Another point would be if e.g. Spain, or perhaps the aforementioned Italy falls into a very severe deflationary recession on the back of the current mess. It would be very difficult for the ECB to accomodate such a scenario I think. Of course, some kind of EU transfer in kind might be a possibility here. But where does this leave us with the whole convergence and one-size-fits all monetary policy hypothesis? Ultimately, the ECB may be facing a credibility backlash as a result of the current myopic focus on inflation.
@Bbzz24
I completely agree with the main thrust of your argument. It makes little sense to invoke this US v. Europe football match since these are two different regions/economic structures. However, in this light specifically it also worries me to hear Trichet speaking, at one of the press conferences, about how the ECB is like the Fed, in that it presides over one homogenous economy. This is BS (!) and acting accordingly will only bring tears I think.

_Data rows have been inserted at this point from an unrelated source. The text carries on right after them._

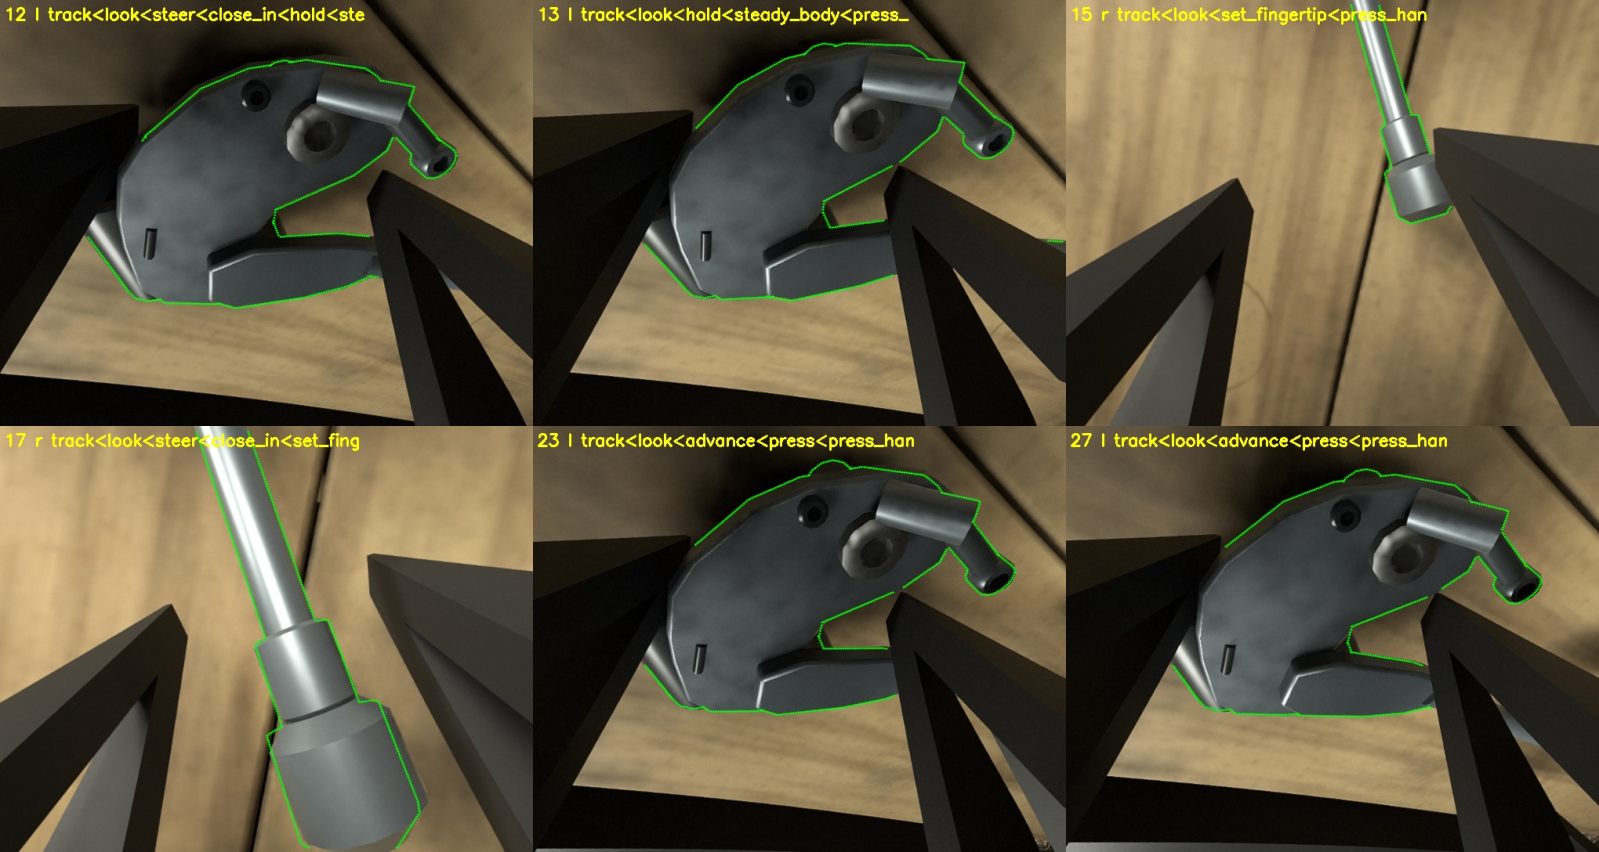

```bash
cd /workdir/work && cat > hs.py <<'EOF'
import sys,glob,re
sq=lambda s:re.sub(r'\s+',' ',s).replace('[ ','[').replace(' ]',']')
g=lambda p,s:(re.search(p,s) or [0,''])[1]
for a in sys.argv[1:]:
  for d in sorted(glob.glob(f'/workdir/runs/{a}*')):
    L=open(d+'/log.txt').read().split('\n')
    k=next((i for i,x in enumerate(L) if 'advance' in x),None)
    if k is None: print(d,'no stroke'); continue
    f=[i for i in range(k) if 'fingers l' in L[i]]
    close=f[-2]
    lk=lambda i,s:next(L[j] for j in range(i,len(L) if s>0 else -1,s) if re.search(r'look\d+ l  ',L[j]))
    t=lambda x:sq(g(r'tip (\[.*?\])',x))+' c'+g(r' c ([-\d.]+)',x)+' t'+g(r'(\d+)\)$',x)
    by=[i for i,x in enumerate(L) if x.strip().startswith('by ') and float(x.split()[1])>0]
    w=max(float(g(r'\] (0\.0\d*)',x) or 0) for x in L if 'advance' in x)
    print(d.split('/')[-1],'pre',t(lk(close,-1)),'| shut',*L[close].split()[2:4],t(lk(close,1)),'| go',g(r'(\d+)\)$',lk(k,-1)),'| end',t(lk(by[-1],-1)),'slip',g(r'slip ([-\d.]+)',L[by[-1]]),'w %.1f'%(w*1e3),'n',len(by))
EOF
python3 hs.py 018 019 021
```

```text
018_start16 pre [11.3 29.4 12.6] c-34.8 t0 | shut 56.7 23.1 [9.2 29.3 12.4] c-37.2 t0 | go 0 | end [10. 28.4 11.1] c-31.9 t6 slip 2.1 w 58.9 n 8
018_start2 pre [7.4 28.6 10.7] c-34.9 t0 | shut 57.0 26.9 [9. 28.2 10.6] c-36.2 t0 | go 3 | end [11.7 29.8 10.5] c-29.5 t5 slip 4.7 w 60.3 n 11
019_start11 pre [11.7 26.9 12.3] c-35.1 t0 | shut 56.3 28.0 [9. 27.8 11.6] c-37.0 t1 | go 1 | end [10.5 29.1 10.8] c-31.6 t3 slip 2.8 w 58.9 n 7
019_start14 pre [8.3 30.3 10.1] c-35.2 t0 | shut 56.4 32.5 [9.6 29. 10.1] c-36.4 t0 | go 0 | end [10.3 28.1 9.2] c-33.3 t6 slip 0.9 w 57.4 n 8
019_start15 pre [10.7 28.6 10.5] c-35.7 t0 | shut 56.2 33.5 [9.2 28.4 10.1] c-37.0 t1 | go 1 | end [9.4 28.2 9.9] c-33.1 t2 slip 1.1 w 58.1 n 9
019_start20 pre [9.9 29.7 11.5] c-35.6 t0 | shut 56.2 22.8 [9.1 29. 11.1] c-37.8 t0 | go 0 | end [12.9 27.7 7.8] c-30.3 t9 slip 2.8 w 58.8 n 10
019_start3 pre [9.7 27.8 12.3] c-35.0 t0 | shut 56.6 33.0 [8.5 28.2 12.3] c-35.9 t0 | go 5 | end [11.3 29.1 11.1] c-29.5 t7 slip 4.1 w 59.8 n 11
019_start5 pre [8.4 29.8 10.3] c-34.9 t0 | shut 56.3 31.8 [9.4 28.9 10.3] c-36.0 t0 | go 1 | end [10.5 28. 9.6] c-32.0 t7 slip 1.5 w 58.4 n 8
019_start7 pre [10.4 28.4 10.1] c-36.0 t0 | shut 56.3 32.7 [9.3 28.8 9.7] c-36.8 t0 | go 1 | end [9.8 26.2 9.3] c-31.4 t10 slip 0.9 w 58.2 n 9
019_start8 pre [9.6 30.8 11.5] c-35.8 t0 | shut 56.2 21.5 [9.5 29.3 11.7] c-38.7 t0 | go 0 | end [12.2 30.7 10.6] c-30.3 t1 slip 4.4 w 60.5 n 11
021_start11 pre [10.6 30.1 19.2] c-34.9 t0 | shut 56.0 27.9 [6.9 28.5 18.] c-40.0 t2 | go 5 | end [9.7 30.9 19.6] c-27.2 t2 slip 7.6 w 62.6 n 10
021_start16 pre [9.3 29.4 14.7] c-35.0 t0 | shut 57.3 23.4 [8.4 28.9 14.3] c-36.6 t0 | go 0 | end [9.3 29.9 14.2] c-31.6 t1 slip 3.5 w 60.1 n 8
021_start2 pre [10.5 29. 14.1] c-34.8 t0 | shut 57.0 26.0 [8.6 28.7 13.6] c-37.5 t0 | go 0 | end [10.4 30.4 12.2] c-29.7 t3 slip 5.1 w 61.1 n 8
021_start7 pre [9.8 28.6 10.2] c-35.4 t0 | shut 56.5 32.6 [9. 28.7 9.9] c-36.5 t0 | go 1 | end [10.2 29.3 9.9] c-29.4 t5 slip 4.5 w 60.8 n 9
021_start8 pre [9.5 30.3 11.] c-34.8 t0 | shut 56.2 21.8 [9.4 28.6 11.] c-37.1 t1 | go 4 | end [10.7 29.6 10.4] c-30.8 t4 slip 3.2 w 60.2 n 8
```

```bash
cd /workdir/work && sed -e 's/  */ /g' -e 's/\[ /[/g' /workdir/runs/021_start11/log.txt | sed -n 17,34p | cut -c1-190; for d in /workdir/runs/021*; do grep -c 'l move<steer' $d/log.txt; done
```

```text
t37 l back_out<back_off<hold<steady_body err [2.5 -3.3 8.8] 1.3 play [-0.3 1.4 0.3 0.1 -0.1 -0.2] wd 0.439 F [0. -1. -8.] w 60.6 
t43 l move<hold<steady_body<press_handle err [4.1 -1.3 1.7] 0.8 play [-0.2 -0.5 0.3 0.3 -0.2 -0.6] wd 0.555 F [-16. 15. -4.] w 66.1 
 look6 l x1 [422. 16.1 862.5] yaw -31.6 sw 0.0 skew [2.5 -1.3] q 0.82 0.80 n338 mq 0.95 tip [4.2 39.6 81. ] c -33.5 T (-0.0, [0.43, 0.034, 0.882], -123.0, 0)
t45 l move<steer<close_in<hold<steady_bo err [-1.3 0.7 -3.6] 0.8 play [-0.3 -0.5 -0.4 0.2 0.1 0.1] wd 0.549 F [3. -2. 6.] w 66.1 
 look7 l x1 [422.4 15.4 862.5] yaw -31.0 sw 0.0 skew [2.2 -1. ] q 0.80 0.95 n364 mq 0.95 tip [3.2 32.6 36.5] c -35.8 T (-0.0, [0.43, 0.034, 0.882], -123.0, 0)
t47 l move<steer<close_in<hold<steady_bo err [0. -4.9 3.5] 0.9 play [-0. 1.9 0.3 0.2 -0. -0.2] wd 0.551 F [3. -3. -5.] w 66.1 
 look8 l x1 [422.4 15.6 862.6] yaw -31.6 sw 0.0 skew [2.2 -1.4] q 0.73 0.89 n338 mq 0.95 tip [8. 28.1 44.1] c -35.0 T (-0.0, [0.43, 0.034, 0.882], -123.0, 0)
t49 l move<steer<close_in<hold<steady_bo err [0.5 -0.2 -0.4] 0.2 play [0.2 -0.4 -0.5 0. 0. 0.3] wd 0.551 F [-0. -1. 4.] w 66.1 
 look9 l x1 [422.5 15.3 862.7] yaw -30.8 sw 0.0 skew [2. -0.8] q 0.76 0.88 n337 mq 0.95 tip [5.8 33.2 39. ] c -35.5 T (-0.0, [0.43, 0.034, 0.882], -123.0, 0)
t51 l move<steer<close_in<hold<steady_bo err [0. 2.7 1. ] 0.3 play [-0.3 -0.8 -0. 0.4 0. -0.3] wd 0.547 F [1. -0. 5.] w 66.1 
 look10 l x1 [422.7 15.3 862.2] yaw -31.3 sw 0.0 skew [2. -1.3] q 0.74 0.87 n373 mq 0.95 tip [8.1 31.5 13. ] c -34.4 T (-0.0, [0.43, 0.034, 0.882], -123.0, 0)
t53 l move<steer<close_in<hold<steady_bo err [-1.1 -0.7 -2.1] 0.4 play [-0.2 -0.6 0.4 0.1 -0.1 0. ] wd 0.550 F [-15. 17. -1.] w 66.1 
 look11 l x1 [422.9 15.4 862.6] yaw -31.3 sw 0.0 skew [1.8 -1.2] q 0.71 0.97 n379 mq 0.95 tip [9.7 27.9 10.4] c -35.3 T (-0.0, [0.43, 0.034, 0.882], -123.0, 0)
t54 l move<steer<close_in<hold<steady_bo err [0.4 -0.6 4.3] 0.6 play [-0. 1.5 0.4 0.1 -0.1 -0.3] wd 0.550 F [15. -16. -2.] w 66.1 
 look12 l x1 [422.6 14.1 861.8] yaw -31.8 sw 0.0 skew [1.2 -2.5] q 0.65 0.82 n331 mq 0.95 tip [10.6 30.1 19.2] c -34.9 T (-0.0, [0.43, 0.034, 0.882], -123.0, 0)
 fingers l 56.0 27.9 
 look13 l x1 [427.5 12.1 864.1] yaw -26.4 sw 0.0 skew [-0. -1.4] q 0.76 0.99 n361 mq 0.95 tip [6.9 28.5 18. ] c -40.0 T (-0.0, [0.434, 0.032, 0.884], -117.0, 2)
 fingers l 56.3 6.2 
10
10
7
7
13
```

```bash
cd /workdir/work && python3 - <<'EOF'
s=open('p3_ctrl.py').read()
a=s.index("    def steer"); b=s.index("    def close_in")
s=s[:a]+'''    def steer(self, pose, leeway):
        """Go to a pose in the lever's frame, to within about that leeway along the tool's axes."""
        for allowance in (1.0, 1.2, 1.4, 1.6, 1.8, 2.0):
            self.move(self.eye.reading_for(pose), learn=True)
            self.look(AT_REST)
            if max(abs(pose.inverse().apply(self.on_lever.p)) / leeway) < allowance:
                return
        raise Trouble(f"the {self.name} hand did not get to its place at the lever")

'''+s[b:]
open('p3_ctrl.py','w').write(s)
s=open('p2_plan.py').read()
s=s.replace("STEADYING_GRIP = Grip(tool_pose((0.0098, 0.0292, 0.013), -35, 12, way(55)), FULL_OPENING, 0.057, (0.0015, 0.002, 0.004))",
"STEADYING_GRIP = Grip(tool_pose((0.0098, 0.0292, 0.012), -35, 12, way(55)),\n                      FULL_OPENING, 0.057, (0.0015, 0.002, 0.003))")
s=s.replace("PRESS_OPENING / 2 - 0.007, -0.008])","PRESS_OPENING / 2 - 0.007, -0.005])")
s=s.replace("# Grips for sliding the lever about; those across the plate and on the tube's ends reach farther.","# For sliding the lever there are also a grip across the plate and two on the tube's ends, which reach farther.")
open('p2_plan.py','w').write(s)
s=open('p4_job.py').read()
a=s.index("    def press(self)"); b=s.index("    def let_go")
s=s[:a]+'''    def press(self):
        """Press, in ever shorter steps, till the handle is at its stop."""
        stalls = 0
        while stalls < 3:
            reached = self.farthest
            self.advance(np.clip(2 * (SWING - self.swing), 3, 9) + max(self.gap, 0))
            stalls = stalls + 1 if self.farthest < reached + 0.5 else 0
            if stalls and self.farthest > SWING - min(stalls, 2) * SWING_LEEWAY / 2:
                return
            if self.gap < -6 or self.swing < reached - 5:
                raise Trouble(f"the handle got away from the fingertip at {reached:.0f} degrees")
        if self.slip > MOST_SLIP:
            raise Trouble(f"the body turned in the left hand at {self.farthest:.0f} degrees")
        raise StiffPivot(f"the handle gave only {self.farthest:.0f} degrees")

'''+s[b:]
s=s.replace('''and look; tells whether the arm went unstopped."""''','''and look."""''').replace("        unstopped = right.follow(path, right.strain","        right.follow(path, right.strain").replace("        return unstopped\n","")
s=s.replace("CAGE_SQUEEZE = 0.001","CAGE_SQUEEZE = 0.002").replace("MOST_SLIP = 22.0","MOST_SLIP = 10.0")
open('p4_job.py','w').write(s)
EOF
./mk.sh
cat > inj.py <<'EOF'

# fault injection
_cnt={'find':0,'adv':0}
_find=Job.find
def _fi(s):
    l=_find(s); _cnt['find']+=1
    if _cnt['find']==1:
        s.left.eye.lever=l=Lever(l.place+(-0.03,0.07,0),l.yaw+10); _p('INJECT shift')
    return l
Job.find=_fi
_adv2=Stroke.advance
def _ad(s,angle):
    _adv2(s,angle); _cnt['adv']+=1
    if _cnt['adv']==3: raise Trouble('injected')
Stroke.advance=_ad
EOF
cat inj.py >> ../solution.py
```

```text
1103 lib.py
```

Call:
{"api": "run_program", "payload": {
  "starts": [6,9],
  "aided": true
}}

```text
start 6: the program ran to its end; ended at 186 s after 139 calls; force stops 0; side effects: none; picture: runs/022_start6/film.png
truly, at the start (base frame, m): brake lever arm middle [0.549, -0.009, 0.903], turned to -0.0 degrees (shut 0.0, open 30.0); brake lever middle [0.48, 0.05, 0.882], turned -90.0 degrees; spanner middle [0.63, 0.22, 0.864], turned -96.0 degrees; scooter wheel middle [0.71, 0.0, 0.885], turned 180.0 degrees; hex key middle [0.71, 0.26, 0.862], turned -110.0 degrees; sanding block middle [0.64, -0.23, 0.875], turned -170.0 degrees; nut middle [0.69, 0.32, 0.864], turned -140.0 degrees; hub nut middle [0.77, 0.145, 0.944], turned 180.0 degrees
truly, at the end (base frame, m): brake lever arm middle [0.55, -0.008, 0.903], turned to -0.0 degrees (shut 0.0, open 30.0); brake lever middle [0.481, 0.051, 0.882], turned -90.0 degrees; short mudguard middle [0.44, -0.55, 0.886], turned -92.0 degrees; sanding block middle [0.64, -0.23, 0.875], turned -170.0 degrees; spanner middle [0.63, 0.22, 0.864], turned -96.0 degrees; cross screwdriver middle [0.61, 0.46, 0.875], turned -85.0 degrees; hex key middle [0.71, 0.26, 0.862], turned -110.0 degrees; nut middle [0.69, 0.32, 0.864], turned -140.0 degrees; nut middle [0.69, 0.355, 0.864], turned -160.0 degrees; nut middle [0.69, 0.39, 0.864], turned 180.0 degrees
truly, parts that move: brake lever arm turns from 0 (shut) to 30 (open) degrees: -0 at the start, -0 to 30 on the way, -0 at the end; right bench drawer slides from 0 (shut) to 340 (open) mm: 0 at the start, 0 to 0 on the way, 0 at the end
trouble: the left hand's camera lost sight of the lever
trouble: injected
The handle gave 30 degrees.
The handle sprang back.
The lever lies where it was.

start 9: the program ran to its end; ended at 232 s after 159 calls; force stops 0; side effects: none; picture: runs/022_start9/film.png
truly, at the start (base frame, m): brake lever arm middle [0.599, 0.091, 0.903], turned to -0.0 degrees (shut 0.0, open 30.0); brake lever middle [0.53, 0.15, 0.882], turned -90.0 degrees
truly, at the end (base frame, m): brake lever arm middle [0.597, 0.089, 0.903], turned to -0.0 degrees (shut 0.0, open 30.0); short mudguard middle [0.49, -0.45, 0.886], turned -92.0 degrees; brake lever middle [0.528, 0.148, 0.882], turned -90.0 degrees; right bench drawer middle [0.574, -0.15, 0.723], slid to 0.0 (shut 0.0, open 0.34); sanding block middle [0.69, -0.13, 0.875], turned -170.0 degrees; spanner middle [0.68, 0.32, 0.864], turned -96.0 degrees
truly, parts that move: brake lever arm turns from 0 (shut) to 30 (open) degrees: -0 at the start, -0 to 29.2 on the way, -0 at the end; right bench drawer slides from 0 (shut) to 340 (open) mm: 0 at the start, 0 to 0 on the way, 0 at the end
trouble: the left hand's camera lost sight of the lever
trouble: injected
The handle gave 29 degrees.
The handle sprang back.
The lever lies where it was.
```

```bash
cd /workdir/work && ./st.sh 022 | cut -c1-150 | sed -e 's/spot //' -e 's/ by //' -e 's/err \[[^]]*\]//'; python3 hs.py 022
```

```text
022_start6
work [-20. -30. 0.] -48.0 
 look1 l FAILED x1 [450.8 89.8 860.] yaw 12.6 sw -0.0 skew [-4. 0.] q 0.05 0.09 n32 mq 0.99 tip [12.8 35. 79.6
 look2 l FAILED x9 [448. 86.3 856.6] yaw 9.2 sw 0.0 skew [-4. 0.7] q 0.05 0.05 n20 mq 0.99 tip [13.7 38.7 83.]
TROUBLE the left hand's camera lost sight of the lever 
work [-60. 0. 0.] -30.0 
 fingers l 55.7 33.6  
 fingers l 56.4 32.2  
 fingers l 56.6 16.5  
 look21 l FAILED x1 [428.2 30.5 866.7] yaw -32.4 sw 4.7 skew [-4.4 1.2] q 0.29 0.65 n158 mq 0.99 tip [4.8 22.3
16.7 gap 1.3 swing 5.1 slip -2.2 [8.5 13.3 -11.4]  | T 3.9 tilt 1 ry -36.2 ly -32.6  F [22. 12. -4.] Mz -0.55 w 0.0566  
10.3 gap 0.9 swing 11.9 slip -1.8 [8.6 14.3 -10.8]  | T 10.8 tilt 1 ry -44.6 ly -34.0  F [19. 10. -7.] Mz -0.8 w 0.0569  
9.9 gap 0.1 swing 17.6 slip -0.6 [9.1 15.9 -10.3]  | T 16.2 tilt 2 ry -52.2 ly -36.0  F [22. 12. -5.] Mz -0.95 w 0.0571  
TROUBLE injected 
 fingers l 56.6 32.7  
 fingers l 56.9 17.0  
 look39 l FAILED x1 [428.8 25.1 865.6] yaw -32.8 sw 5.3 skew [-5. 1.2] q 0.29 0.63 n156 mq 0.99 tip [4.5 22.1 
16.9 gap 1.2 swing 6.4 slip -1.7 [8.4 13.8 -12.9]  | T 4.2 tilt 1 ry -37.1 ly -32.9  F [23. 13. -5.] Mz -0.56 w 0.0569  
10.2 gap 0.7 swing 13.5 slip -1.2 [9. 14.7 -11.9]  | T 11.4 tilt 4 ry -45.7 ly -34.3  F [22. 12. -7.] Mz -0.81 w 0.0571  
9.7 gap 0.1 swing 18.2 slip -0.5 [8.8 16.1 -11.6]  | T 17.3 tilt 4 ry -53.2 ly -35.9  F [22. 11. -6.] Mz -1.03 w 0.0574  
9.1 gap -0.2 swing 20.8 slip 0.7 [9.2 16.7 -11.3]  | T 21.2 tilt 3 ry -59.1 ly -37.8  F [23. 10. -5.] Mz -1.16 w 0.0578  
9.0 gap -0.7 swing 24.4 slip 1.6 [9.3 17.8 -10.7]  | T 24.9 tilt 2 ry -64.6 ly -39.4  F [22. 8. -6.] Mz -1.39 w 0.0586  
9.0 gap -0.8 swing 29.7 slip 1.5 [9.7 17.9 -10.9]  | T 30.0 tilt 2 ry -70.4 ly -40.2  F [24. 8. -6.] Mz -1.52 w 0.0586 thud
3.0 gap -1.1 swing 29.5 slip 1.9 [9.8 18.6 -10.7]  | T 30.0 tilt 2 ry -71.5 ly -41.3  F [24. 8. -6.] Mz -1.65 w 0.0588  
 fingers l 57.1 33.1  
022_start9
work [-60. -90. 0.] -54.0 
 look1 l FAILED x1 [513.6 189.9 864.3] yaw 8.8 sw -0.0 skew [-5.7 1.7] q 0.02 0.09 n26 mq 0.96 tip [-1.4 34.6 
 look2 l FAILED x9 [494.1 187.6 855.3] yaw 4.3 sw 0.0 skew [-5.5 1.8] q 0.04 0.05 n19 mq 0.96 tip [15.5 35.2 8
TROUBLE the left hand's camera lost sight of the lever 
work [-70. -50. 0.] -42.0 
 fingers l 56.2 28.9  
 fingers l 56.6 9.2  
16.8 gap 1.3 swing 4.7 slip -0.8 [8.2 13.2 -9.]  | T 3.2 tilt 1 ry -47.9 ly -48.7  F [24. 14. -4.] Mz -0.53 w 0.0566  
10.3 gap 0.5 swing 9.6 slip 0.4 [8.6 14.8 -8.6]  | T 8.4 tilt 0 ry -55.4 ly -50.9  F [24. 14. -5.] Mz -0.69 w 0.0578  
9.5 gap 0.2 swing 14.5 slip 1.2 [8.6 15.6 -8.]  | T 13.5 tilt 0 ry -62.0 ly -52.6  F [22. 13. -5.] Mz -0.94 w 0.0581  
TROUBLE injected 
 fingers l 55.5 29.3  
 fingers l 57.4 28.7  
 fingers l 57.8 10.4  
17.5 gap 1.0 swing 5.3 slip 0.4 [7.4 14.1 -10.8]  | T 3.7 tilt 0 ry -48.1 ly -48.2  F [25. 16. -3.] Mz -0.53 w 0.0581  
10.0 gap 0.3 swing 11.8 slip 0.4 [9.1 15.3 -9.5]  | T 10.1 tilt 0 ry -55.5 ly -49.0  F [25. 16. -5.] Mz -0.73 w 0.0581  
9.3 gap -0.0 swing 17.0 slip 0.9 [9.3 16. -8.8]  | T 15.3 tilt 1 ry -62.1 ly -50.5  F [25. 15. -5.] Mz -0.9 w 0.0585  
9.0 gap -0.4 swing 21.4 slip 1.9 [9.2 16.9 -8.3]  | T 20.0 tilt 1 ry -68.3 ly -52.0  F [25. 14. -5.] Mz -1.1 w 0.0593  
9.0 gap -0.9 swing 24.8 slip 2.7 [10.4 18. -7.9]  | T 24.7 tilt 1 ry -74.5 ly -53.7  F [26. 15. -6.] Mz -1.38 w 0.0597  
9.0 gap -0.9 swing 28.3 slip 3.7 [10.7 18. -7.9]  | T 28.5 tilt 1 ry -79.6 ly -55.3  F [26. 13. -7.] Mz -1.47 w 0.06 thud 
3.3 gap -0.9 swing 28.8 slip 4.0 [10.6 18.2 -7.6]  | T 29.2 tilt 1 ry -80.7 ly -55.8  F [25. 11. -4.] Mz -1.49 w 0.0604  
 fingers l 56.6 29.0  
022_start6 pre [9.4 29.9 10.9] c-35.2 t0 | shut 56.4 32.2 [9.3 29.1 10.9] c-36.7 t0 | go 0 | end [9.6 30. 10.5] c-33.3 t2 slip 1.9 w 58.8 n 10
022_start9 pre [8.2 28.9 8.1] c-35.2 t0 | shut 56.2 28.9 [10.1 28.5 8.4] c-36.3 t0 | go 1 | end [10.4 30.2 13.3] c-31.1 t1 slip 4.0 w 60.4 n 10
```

"Consider this: budget deficit spending is 2x the annual GDP growth for quite some time!!! How is this possible? Well, the Chinese and Japanese are willing, so far, to fund the U.S. growth in exchange for future claims against the government and the U.S. taxpayer."
Quite, this system is obviously unsustainable in its current form and with the velocity it is growing. However, my guess is that this is structural in the sense that e.g. Japan cannot
do anything else than hope to live off of claims on more "vibrant" (read: young) economies. Yet, this does not mean that emerging market mercantilism and the subsequent US overconsumption won't come to an end. My guess is that the system is crumbling as I type since the US is well under way to transform into a different economy. I won't be easy and it won't be painless but it will happen ... gasoline tax anybody :)?
Cheers
Claus
I am getting the same feeling about the U.S. economy. Taxes are about 10-15% lower than in Europe but there are no social benefits and against the very little already promised the government has borrowed and spent already big time.
Add to this the huge urban sprawls and lack of any desire among kids to study sciences, the huge external debts....
It looks there will be quite a bit of rebalancing in the world.